In the long term this won't affect the chances of Stagecoach or Virgin for any future franchises they bid for, let's face it even if a company is responsible for something bad it doesn't usually count against them in the future. But if Branson has got the business brain he is famous for and they do get a future franchise, such as the forthcoming WCML/HS2 deal, he will make sure the press announcement on day one makes very clear what conditions the DfT has to ensure, and what get out clauses Virgin has. Then when the almost inevitable failure occurs he can refer editors back to it.
So, let's get this right.
Since 1979 successive right wing governments (that is, all of them) have repeated ad nauseam "The market will deliver" and proceeded to rig the private AND PUBLIC (or what's left of it) economies accordingly. But after 38 years the "rail market" has FAILED to deliver - made it worse in fact.
Apart from the "techy stuff", Twitter or Facebook or not, don't you think you're missing something vital here? Such as the political decisions which govern everything, that whether you like it or not politics rule all our lives, that "technical management" is subject to political bias.
But no matter. "The market will provide". Not rational people making rational decisions. The market. Or something.
Are you suggesting that there has been a long term political decision to ensure that the higher echelons of civil and signalling engineers within the British rail industry are inept?
The ECML project of the 1980s was mostly an old fashioned BR scheme - the free market's main involvement was the trains (and the loco construction was subcontracted back to BR's workshop subsidiary).

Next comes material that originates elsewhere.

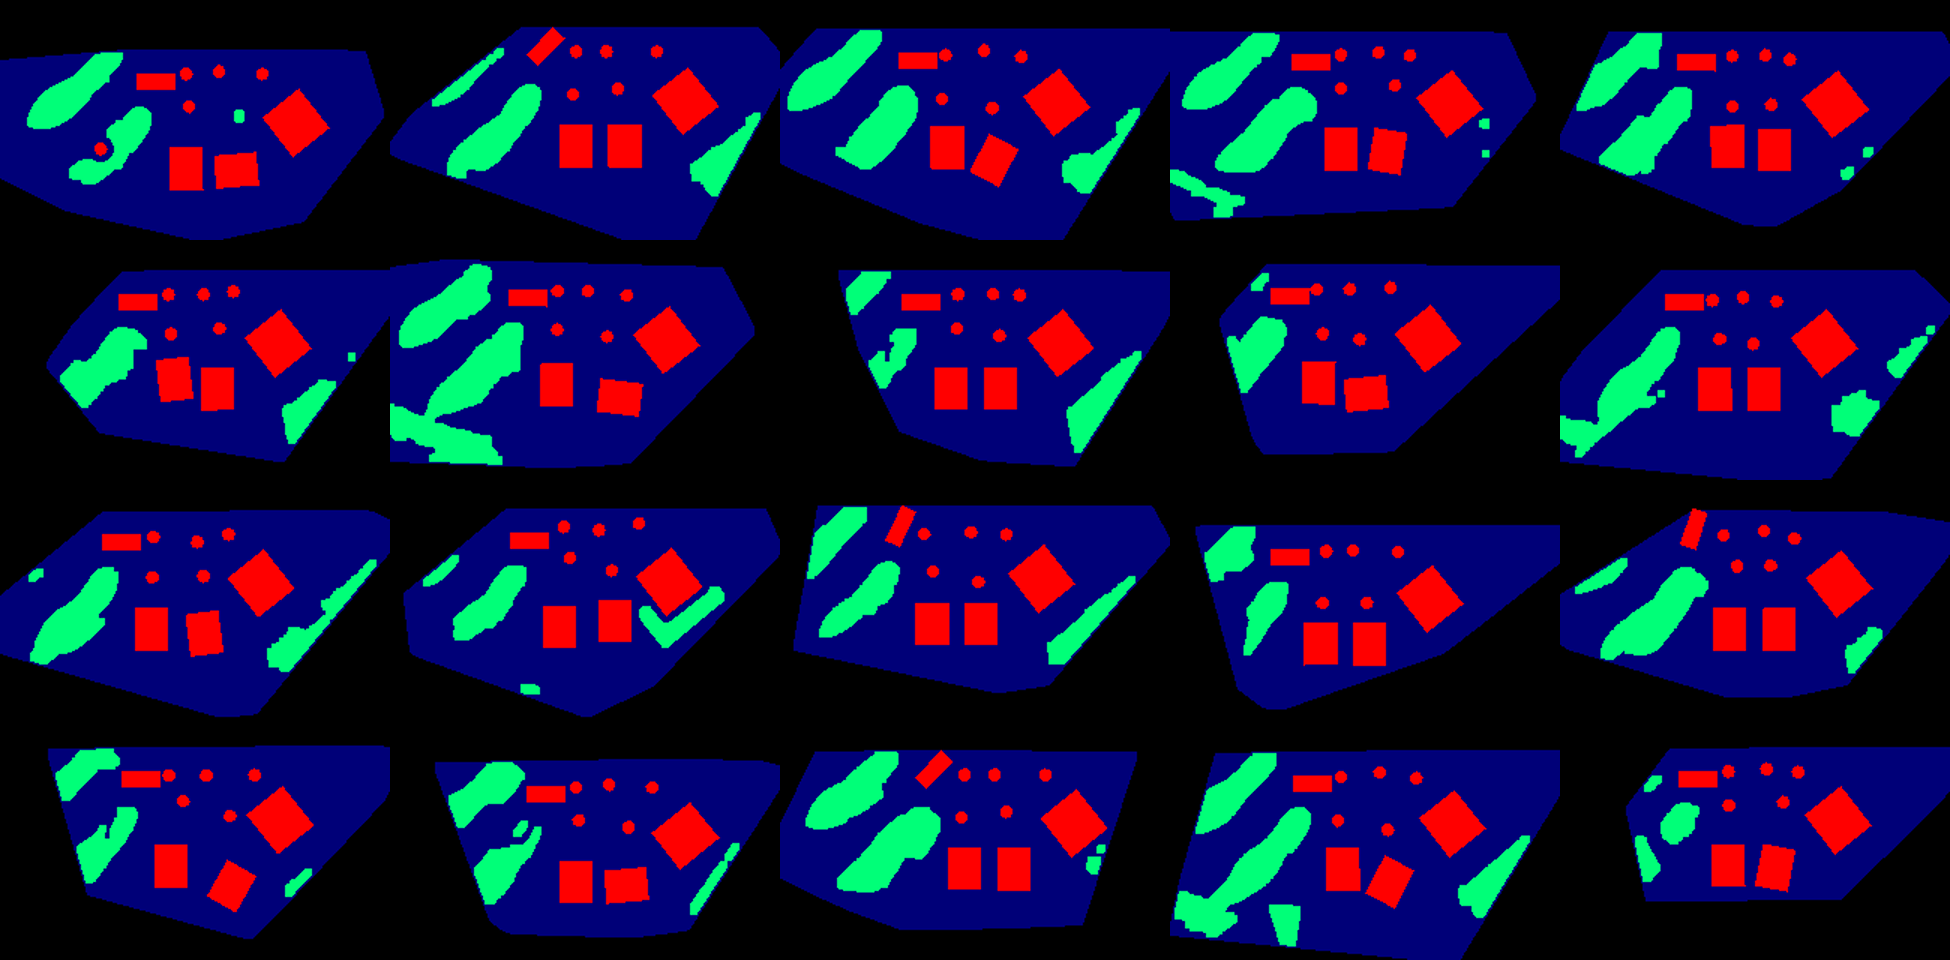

The trains worked but track upgrades weren't delivered. These few schemes discussed here are barely the tip of the iceberg. Look at the disasters of the South Manchester resignalling scheme around 15 years ago or the GWML electrification which is still not resolved. It's true that we didn't have these major failures before 1979, but that might be because we didn't have many major schemes before then. There was the WCML modernisation of the early 60s which was done quite well and the GWML upgrade around 1975 (but that came with without electrification so could be classed as an expensive mistake). Maybe the political decisions between 1948 and 1979 caused a skill shortage in civil and signal engineering. But no political policy comes close to causing the amount of problems to match those of the dodgy handshake brigade who have run the railways for decades.
Sigh.
This gets worse, SteveB.
It would help if you didn't try to imply I made an assertion I didn't make. A peculiar kind of "logic", that.
Please re-read my previous comment - if you read it at all first time round. I can't be arsed repeating myself.
The "handshake brigade" operate in a much wider field than mere railways. In politics for instance. But you seem unwilling or unable to see that. C'est la vie.
I leave the railway platform to you. Bad pun intended.
Tim - why not keep it simple.
1. Was a contract signed for a period of time with expected revenues agreed?
2. Did the companies that signed that contract request to get out of it?
3. Have the companies that signed the contract committed to paying the expected revenues?
4. Have the companies that signed the contract committed to paying the expected revenues been let off the remaining revenues or part of them?
5. If the answer to 4 is yes in any way, then why?
6. Will the UK tax-payer miss out on expected revenues?
7. Will the UK tax-payer have to absorb the cost of the expected revenues?
Have I missed out any obvious thing?